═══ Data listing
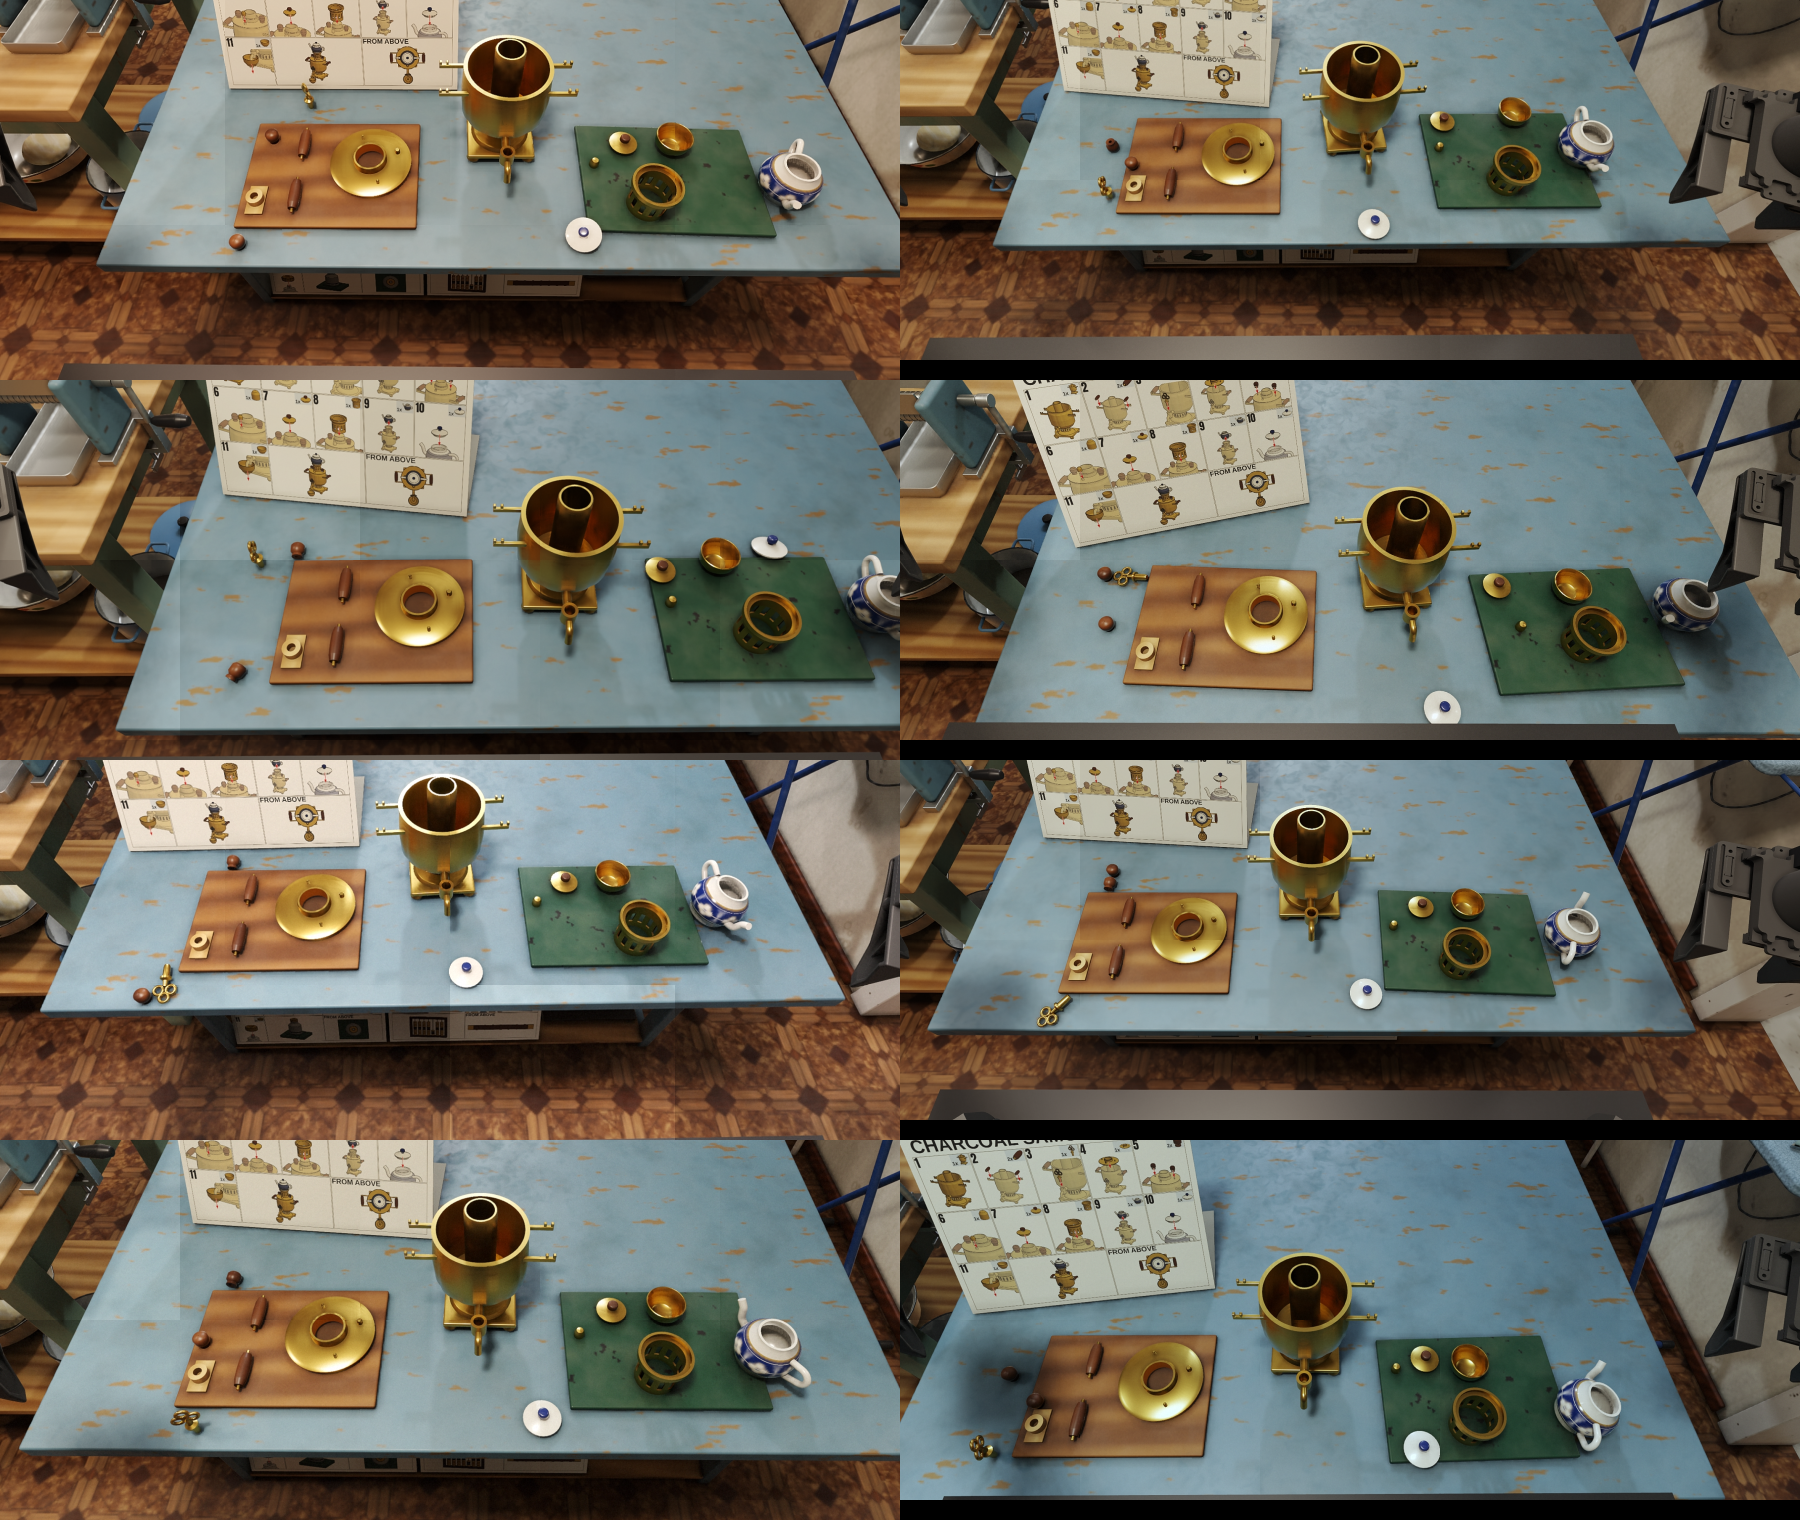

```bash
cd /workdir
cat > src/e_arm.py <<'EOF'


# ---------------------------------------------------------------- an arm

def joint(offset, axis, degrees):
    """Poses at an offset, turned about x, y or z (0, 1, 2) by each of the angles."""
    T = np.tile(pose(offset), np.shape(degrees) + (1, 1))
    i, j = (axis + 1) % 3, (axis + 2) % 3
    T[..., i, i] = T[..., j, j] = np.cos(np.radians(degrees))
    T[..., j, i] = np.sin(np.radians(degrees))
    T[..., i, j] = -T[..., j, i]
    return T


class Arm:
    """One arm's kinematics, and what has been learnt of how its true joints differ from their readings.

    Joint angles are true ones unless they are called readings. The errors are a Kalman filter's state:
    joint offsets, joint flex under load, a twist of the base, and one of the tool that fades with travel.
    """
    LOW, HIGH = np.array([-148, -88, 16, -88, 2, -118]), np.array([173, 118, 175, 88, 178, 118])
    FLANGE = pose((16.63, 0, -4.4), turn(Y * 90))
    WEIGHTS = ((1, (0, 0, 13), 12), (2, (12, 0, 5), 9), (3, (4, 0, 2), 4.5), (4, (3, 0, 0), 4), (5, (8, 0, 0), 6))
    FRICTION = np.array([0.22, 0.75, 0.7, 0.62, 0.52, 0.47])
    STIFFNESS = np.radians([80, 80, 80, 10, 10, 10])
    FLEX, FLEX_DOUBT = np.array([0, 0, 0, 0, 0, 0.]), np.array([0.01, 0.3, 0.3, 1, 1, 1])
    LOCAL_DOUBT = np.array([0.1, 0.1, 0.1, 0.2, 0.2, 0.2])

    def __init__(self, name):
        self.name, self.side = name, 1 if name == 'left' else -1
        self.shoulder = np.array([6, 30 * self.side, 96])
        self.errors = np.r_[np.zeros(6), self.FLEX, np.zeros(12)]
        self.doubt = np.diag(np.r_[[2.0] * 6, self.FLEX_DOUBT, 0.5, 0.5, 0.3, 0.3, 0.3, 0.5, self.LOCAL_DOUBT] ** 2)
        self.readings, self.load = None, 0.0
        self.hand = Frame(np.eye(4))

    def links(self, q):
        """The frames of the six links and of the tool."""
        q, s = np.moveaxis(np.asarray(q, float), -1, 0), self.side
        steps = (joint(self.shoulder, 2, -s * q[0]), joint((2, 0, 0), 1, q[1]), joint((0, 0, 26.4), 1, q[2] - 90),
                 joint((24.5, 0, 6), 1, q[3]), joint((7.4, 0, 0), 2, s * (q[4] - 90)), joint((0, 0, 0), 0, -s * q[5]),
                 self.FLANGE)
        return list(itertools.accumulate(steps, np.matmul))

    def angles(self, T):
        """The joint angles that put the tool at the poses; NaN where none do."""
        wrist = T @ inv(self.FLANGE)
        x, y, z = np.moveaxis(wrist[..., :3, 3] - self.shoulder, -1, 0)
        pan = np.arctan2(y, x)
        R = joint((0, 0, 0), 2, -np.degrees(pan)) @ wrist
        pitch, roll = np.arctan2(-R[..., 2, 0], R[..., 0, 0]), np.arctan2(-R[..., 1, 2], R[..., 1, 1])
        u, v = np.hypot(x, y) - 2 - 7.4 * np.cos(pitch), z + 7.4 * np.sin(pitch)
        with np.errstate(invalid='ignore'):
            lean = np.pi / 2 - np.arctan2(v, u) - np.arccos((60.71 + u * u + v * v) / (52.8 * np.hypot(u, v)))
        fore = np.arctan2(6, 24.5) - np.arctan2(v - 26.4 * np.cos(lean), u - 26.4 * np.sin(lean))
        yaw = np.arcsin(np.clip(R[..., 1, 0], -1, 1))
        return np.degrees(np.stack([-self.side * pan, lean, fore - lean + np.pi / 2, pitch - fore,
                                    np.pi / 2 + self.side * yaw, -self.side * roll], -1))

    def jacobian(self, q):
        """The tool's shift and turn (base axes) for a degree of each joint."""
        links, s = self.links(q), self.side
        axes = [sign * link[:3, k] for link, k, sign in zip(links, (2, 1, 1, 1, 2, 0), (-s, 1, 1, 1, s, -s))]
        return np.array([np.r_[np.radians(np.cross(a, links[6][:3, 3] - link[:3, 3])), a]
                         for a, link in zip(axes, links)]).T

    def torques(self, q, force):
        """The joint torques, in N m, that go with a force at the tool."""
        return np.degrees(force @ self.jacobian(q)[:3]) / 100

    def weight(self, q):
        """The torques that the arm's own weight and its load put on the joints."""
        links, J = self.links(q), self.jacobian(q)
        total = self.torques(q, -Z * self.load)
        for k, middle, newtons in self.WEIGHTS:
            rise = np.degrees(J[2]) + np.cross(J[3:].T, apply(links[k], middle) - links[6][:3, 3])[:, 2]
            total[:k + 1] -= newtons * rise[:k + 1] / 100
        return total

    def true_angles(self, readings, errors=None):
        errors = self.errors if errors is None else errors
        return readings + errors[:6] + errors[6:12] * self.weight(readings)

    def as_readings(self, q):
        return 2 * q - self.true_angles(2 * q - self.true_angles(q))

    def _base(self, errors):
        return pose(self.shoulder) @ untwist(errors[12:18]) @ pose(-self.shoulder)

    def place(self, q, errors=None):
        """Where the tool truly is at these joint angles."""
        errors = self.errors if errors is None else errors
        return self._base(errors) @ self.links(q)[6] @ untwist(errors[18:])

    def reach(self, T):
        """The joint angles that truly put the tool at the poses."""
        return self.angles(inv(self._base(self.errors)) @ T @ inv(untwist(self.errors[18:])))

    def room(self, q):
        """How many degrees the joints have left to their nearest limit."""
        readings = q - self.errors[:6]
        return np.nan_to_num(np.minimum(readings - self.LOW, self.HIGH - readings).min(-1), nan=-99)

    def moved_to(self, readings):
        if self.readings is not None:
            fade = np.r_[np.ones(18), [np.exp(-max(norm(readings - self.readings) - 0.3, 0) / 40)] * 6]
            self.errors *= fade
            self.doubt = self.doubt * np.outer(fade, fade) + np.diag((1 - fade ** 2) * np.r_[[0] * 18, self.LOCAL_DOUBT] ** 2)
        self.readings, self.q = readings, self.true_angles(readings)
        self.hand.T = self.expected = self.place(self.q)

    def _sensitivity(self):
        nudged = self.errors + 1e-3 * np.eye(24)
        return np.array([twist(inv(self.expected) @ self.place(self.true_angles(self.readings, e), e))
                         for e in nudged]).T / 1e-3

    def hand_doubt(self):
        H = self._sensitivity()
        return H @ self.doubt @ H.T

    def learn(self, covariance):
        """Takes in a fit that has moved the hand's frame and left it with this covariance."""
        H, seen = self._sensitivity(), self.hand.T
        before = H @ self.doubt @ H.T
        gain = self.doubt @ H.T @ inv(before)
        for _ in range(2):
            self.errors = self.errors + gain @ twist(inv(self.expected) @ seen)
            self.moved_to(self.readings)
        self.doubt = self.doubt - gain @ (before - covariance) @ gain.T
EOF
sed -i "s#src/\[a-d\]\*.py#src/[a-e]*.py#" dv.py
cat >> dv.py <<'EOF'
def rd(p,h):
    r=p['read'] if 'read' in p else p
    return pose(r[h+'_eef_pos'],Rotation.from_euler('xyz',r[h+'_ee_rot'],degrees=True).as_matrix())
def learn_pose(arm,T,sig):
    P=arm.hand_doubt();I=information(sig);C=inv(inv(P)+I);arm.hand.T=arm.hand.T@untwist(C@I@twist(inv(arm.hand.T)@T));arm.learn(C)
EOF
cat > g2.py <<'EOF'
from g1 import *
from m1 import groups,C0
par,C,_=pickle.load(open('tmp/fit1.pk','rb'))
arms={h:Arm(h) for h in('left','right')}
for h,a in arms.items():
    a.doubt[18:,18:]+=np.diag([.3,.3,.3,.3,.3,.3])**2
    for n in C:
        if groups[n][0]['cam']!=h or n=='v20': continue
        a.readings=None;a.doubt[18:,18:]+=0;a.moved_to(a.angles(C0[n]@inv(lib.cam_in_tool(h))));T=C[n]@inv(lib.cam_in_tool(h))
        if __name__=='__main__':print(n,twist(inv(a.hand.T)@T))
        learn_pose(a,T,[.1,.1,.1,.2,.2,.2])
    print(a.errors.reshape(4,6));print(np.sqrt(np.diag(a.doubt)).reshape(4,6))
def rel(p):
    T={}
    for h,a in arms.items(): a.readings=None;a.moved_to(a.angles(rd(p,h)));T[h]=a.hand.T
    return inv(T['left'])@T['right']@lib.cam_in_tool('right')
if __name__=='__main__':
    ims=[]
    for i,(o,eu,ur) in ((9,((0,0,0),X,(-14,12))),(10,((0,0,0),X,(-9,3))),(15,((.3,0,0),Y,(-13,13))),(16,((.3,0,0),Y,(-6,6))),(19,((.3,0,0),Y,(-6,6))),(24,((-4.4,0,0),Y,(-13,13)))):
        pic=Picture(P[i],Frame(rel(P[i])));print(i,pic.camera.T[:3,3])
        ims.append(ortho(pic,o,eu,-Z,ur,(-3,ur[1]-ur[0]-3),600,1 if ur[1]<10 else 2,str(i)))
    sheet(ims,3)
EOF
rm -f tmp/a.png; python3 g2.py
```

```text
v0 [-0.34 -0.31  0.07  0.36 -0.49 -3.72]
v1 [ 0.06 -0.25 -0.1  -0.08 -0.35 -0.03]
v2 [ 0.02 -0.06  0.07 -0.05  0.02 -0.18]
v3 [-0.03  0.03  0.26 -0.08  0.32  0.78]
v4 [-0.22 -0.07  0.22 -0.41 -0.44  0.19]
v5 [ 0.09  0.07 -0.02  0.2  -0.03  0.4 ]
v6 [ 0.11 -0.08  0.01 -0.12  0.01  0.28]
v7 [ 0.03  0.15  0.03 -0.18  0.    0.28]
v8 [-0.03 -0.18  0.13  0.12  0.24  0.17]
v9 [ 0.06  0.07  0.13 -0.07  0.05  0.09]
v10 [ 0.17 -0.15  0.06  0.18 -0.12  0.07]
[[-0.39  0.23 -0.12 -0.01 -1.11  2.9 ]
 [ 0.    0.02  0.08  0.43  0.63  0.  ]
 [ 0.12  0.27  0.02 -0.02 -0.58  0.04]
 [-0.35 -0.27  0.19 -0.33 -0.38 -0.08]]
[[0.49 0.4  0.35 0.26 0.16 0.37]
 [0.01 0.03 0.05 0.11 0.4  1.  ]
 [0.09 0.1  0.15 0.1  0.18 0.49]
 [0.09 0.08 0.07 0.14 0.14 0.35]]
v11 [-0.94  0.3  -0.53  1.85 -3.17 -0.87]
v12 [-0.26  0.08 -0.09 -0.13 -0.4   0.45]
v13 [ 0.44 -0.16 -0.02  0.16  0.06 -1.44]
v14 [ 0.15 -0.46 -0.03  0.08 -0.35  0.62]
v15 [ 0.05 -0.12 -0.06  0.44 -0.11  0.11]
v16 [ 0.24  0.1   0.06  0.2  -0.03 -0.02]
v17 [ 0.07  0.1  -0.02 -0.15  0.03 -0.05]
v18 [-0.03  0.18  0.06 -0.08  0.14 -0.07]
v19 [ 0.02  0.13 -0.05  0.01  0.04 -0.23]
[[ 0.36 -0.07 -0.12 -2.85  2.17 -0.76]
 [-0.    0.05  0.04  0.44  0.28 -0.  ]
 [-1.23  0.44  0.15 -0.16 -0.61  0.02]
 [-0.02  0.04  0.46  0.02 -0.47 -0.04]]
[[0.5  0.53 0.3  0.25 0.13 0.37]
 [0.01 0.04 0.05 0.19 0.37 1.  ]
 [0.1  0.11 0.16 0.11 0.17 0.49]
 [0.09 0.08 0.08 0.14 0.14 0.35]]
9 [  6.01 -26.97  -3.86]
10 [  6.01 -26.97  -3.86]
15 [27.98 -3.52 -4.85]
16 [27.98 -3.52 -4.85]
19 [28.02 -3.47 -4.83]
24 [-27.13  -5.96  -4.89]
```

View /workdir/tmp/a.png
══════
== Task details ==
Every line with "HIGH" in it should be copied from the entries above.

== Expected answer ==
    LOW, HIGH = np.array([-148, -88, 16, -88, 2, -118]), np.array([173, 118, 175, 88, 178, 118])
        return np.nan_to_num(np.minimum(readings - self.LOW, self.HIGH - readings).min(-1), nan=-99)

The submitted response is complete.